Mireille Fanon-Mendès-France, Sabelo Gumedze und Ricardo Sunga (von links) von der UN-Arbeitsgruppe für Menschen mit afrikanischer Abstammung

UN-Experten in Deutschland Gilt das Grundgesetz nicht für Afrikaner?

Stand: 27.02.2017 16:14 Uhr

Wie rassistisch geht Deutschland mit Afrikanern um? UN-Experten haben sich ein Bild gemacht. Einen detaillierten Bericht gibt es zwar noch nicht - eine Tendenz aber schon: Sorge. Vor allem ein ihrer Meinung nach weit verbreitetes "racial profiling" kritisieren sie.

Experten der Vereinten Nationen haben große Besorgnis über die Lage von Menschen afrikanischer Herkunft in Deutschland gezeigt. Das Grundgesetz garantiere zwar Gleichheit, verbiete rassistische Diskriminierung und erkläre die Menschenwürde für unantastbar - in der Praxis werde dies aber nicht durchgesetzt, erklärte die UN-Expertengruppe für Menschen afrikanischer Herkunft zum Abschluss ihres ersten Besuches in Deutschland.

In ihren Gesprächen hätten sie erfahren, dass vor allem Männer an einigen Orten große Angst hätten, wegen ihrer Herkunft attackiert zu werden.

Initiative kritisiert einen "institutionellen Rassismus"

Neben Besuchen in mehreren Städten trafen sich die Experten auch mit Bundestagsabgeordneten und Vertretern der Initiative Schwarzer Menschen in Deutschland (ISD). Es sei zwar gut, dass Rassismus in Deutschland heute zumindest nicht mehr generell negiert werde, sagte ISD-Vorstandsmitglied Tahir Della der Nachrichtenagentur dpa. Auf der anderen Seite sei es eine große Belastung, dass Menschen afrikanischer Herkunft immer wieder neu erklären müssten, warum sie in Deutschland leben und ob sie hier bleiben wollen.

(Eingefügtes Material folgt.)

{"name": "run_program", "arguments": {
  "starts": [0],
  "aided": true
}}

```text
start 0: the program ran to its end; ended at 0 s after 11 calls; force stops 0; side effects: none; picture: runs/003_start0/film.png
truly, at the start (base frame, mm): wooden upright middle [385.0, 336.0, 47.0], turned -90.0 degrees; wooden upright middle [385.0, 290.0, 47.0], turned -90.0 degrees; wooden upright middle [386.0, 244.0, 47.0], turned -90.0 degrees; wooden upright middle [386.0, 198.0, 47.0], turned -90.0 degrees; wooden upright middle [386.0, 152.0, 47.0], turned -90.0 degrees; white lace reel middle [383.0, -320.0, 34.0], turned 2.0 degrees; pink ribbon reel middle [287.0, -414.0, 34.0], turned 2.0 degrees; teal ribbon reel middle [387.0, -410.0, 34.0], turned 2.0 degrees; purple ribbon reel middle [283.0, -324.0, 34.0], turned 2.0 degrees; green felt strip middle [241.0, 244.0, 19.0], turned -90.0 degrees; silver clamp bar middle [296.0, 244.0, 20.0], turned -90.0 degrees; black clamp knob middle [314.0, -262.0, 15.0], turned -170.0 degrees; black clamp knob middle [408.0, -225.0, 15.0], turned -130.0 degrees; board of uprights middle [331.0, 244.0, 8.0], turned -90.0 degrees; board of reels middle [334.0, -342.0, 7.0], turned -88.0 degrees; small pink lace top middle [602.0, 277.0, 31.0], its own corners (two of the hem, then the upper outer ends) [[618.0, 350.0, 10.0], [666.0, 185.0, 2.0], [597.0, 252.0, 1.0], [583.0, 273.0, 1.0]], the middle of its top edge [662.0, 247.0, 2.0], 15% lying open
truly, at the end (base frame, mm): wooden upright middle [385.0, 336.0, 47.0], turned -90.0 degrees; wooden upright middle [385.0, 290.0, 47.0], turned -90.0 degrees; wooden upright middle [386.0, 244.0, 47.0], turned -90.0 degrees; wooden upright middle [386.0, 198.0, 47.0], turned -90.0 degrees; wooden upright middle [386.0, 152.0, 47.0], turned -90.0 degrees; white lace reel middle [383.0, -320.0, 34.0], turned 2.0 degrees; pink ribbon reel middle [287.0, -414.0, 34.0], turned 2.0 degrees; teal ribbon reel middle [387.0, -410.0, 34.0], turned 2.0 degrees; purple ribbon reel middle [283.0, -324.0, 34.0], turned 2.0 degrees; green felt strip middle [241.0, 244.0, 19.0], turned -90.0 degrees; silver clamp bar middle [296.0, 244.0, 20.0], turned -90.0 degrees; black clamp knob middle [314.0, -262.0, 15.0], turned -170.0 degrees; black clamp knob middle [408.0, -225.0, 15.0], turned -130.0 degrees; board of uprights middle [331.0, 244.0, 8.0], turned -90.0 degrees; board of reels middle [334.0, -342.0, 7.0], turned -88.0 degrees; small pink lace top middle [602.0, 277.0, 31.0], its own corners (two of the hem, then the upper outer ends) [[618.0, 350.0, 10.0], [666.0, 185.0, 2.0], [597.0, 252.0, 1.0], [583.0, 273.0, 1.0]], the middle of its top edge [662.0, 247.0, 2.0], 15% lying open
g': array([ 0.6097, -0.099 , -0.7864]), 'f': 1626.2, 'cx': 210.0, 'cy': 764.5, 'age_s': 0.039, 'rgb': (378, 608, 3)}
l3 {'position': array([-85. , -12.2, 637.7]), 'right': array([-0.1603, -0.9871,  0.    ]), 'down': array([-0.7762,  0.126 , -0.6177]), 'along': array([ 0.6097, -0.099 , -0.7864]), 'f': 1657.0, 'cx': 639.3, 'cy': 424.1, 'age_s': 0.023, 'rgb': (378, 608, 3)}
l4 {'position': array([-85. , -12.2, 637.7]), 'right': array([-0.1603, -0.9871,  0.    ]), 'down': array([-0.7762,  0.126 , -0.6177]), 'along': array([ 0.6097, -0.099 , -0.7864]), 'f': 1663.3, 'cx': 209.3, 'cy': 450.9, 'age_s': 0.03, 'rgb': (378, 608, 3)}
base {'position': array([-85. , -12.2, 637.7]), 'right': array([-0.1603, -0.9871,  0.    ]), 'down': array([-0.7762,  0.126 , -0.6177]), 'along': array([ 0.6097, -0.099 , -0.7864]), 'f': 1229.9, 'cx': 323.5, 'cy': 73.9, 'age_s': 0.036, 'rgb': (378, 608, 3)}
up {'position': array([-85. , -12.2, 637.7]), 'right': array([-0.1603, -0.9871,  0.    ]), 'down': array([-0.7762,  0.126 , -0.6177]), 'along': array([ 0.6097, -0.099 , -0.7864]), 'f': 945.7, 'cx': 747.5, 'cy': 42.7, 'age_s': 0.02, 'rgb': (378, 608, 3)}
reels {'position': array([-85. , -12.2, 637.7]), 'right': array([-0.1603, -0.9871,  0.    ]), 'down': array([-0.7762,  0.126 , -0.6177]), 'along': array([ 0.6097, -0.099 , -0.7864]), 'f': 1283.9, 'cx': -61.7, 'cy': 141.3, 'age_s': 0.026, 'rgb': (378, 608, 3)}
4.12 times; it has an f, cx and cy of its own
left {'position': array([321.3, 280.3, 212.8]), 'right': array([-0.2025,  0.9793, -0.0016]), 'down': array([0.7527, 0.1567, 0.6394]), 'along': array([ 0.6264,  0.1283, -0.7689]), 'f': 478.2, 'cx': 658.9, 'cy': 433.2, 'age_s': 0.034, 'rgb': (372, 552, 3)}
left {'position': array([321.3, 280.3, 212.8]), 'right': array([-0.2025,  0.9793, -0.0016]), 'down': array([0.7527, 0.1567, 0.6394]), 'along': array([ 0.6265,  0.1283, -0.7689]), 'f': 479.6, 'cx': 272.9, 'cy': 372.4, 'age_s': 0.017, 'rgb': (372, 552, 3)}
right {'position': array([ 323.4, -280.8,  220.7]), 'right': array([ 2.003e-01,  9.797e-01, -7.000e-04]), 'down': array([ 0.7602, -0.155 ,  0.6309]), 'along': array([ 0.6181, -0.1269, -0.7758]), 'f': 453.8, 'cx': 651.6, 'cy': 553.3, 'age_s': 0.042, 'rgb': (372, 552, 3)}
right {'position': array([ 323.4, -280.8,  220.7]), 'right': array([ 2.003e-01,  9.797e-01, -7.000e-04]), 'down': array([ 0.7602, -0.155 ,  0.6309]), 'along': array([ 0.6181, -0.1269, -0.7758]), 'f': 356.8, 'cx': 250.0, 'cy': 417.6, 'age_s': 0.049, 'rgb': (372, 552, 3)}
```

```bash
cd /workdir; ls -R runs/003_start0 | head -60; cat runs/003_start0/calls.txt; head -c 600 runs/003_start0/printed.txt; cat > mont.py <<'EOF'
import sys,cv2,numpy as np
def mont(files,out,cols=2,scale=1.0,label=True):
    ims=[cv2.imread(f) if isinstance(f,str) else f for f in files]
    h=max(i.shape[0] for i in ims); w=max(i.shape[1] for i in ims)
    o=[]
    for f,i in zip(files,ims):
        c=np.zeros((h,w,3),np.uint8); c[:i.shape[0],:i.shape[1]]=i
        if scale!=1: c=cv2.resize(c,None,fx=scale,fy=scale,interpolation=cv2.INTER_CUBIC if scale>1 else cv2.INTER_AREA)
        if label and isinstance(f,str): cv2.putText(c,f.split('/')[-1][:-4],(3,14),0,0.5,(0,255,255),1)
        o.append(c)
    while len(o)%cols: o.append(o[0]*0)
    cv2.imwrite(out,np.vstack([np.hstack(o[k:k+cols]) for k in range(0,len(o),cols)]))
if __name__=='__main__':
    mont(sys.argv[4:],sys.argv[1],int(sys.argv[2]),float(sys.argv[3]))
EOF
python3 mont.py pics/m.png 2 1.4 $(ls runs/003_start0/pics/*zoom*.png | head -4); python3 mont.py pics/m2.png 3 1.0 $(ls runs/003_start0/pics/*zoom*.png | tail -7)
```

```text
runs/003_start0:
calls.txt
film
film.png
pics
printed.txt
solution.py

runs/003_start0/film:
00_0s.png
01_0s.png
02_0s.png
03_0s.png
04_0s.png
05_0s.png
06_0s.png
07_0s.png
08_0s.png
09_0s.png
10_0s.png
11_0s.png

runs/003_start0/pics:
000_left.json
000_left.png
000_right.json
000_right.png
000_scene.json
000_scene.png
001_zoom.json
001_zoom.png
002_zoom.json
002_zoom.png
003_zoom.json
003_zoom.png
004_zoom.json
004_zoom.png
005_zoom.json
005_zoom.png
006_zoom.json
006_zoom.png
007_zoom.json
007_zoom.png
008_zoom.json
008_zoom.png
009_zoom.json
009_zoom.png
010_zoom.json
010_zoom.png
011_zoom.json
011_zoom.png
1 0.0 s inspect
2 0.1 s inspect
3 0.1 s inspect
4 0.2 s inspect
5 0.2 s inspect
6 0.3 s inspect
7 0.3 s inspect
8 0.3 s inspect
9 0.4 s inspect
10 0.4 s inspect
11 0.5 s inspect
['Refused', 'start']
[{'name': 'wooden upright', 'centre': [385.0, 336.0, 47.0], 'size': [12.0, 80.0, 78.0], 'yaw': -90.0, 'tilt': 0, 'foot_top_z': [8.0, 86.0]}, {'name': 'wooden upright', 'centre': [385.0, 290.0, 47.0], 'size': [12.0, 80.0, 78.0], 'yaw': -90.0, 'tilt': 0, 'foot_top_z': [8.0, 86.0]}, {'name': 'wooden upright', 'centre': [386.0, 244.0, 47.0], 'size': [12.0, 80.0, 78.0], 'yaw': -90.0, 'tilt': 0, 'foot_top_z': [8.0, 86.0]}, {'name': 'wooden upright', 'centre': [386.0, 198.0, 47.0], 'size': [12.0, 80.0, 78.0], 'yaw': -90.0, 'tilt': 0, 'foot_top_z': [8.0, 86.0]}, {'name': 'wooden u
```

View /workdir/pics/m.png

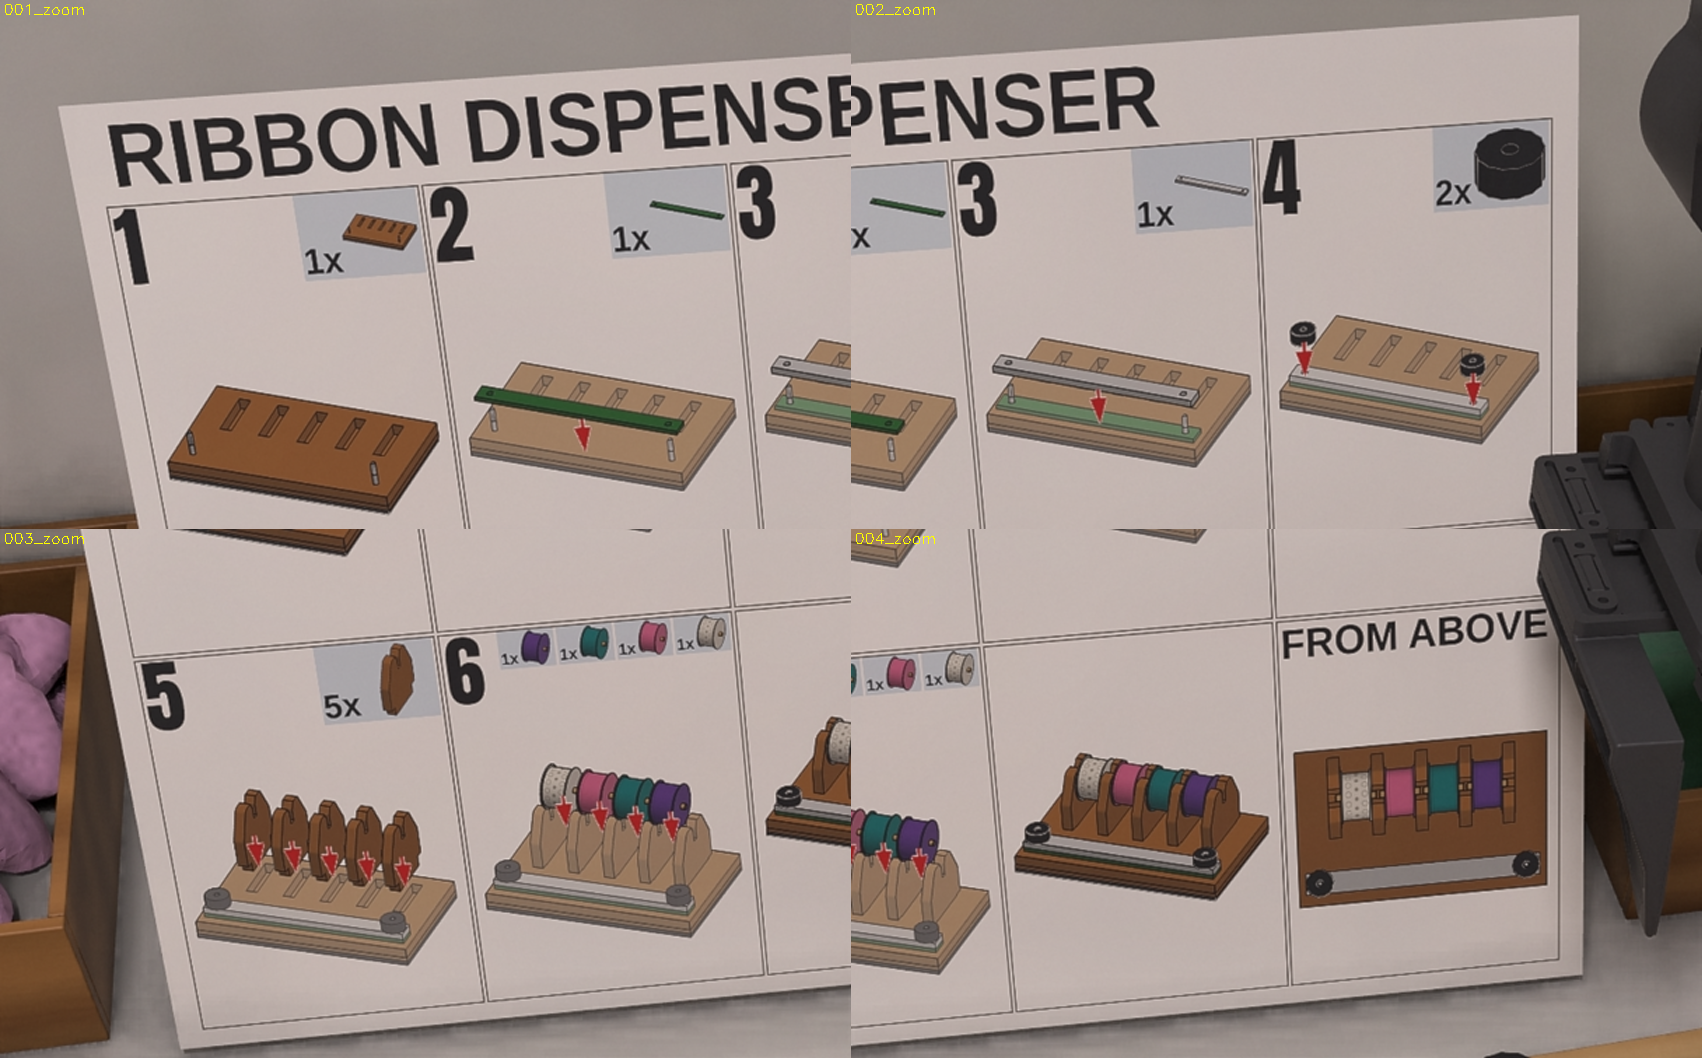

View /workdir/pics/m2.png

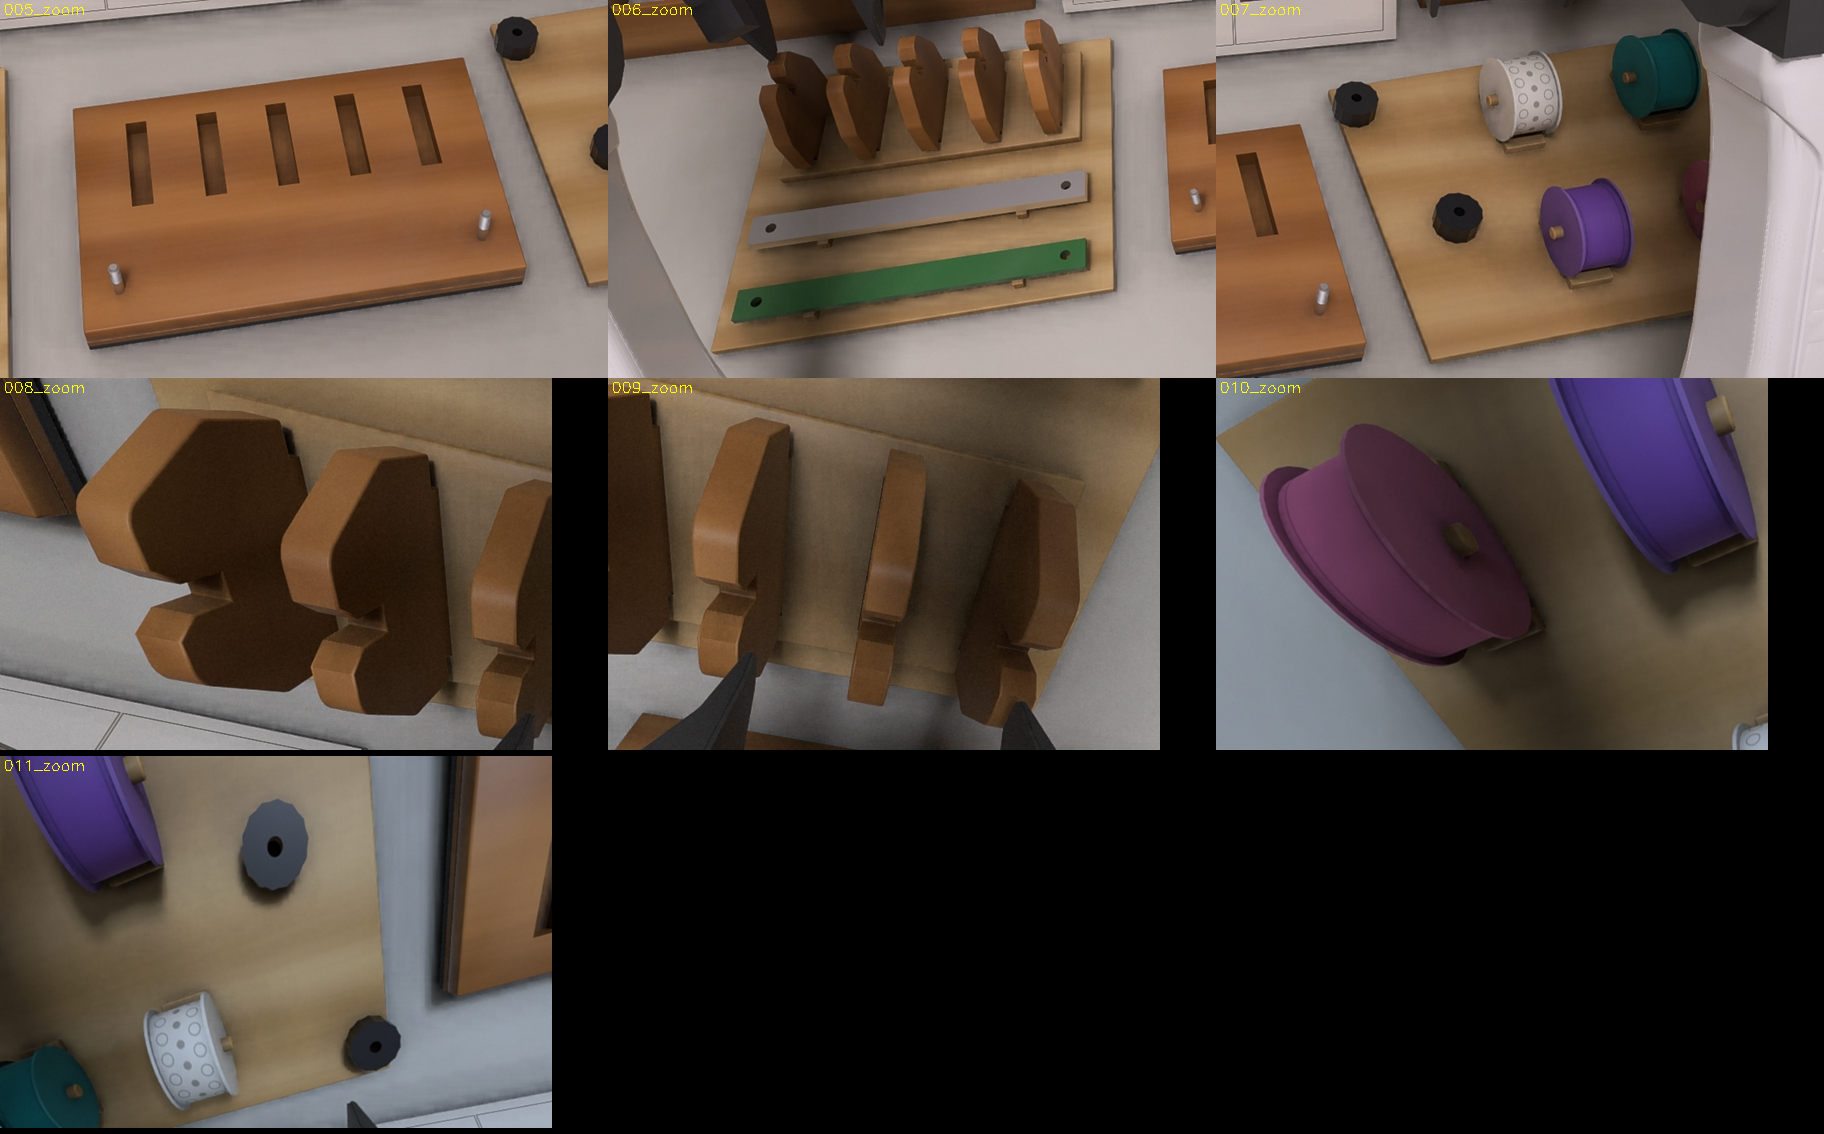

In Deutschland gebe es einen "institutionellen Rassismus", und es sei falsch, nur von Einzelfällen zu sprechen. Die aktuelle Debatte über Flüchtlinge und Terrorgefahr habe außerdem einige Fortschritte wieder zunichte gemacht. "Plötzlich war das 'racial profiling' wieder in Ordnung", kritisierte Della. Unter "racial profiling" versteht man Kontrollen, Ermittlungen oder Überwachungen, bei denen Menschen alleine wegen ihres Äußeren ins Visier der Polizei geraten.

"Racial profilig" weit verbreitet?

Laut einer aktuellen Umfrage halten 63 Prozent der Deutschen Polizeikontrollen, die an die Hautfarbe oder andere ethnische Erscheinungsmerkmale anknüpfen, für weitgehend unproblematisch. Die UN-Arbeitsgruppe erklärte, obwohl dies von offizieller Seite geleugnet werde, sei das "racial profiling" in Deutschland weit verbreitet. Sie beklagte außerdem, es existiere keine unabhängige Beschwerdestelle für die Opfer dieser Form von Diskriminierung.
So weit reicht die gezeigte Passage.